If the Fed cuts rates in September, here’s what’s next

If the Fed cuts rates in September, here’s what’s next

If the Fed cuts rates in September, here’s what’s next

The Federal Reserve meets this week with two unignorable facts dictating its next move: inflation sped up in August and the labor market just got marked down in a big, big way . That combination of rising prices and slowing job growth is associated with “stagflation,” a set of economic conditions that are notoriously tough for central banks to navigate.

The dilemma? Cut rates too fast, and you could see inflation increase. Cut them too slow, and your labor market could grow even weaker. It’s an economic rock and a hard place.

But stagflationary conditions are hardly the only factor the Fed must consider. Since January, when he took office for his second term, President Donald Trump’s renewed trade wars and series of on-again, off-again tariffs affecting major trading partners have injected fresh unpredictability into the global economy. Their varying implementation dates, fluctuating levels, and the scarcity of firm details available, even as regards major deals, have made it even more difficult to understand when their effects will strike.

Throughout the year, the Fed has proceeded with caution, waiting to see what the inflationary effects of those policies may be. But now, with economic conditions worsening, the vast majority of Fed watchers expect a small rate cut will be announced this Wednesday—and believe the biggest question is the pace of cuts across the next few meetings.

Clues may come from a particular Fed release expected this Wednesday: The updated Summary of Economic Projections and “dot plot,” a quarterly chart that shows each official’s rate path.

In June, the median dot pointed to two cuts in 2025.

Since then, of course, the economic picture has grown even messier . Headline CPI rose 0.4% month over month and 2.9% year-over-year in August, with core up 0.3% on the month and 3.1% on the year. At the same time, the job market took a turn for the worse, with August payrolls increasing by just 22,000, the unemployment rate ticking up to 4.3%, and the Bureau of Labor Statistics’ annual benchmark revision subtracting nearly one million jobs from the year through March. That mix — higher prices, weaker hiring — argues for slower cuts, not faster.

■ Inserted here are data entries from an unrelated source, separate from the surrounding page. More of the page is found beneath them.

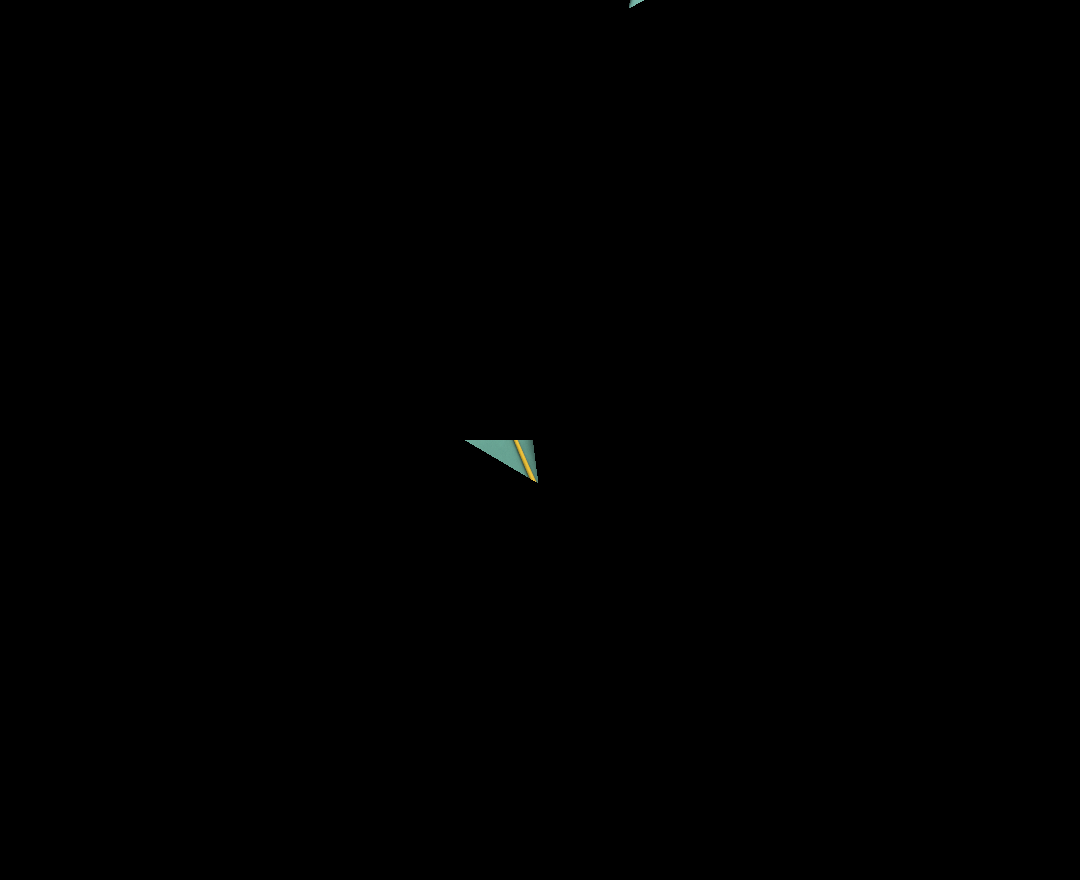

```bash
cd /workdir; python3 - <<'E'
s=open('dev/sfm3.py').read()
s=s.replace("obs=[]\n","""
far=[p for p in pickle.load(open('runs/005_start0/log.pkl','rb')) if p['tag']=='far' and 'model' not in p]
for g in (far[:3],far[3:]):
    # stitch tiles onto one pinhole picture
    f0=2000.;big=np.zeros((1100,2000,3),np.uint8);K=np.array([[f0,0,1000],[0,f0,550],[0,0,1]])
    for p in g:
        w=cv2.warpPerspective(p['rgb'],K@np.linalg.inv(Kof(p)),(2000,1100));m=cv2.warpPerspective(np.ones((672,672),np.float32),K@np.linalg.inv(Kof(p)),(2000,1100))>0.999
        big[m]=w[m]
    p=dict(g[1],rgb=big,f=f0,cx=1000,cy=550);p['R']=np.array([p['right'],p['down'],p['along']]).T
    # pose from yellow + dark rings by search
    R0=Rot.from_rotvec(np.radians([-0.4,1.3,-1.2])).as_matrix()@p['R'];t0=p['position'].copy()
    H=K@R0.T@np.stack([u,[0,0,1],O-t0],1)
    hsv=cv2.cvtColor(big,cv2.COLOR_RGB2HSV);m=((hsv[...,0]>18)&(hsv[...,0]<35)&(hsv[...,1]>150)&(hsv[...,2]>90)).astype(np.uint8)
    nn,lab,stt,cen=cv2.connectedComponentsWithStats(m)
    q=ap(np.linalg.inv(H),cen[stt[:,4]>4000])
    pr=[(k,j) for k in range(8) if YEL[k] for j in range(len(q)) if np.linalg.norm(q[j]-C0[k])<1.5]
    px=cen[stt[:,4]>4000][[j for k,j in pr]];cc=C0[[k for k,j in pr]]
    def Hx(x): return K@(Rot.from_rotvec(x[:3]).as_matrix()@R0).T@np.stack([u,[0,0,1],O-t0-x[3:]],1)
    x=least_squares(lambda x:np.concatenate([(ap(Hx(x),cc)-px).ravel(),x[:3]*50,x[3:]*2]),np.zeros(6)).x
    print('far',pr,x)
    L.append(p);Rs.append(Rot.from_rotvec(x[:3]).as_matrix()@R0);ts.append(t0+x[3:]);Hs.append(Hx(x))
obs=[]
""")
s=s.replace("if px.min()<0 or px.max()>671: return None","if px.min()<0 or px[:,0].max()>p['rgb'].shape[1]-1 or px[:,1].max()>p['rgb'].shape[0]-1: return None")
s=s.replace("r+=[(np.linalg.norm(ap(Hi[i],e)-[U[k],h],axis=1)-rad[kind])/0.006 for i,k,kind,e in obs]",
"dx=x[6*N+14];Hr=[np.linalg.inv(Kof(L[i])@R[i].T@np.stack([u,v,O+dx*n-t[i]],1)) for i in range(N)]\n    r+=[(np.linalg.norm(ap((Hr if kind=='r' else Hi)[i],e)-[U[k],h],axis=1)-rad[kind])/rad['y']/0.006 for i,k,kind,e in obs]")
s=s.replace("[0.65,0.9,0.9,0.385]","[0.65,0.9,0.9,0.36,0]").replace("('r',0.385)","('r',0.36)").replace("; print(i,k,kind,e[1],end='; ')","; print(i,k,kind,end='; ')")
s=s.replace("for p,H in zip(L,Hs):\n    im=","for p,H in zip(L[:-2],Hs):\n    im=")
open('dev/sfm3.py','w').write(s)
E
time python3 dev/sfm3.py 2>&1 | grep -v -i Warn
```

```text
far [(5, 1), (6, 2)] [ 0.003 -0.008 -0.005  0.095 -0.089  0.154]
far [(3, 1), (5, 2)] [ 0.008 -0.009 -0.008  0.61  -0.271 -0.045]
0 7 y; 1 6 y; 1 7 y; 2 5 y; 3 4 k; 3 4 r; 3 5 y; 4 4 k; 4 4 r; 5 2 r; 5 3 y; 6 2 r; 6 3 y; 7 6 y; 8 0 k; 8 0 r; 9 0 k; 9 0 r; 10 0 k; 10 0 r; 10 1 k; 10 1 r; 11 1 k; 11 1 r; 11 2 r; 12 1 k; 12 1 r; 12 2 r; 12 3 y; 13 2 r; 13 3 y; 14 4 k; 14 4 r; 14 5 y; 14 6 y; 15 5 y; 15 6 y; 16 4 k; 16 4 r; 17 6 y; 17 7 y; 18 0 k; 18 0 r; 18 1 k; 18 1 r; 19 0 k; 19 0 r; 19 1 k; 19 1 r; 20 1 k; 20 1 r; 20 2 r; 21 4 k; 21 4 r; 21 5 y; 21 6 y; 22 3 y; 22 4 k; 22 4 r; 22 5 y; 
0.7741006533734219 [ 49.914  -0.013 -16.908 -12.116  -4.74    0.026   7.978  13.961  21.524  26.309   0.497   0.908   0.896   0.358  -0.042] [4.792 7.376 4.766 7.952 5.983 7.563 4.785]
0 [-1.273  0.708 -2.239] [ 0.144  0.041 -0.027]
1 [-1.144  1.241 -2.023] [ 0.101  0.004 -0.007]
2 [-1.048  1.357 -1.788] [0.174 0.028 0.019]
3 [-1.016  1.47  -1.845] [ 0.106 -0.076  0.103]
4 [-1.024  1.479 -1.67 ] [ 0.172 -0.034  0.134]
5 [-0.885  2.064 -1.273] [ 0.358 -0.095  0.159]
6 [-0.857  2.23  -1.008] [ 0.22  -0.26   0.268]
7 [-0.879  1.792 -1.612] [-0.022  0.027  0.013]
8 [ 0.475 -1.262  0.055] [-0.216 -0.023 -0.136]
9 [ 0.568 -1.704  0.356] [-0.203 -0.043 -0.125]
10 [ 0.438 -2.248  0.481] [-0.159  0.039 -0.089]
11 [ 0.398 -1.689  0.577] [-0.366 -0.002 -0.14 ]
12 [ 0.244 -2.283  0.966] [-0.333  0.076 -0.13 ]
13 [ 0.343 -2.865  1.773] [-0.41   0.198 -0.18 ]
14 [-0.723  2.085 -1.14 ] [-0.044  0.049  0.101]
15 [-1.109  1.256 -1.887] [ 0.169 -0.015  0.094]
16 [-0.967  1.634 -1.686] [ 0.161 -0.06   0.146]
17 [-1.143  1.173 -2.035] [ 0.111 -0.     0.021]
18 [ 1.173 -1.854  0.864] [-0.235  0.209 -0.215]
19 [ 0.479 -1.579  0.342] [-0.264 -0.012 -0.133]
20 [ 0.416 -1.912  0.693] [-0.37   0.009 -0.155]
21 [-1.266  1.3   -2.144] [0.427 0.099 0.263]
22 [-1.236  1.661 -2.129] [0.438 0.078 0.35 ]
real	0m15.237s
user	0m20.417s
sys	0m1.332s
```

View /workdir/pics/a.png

That’s a way of saying that this week’s dot plot may find Fed officials in even more cautious mood than usual, which could mean a single cut in the remainder of 2025, or two cuts rather than three.

Wall Street appears divided on the pace from here. Prediction markets point toward widespread belief in additional reductions across October and December , while others warn policy should remain restrictive as long as core inflation hovers near 3%.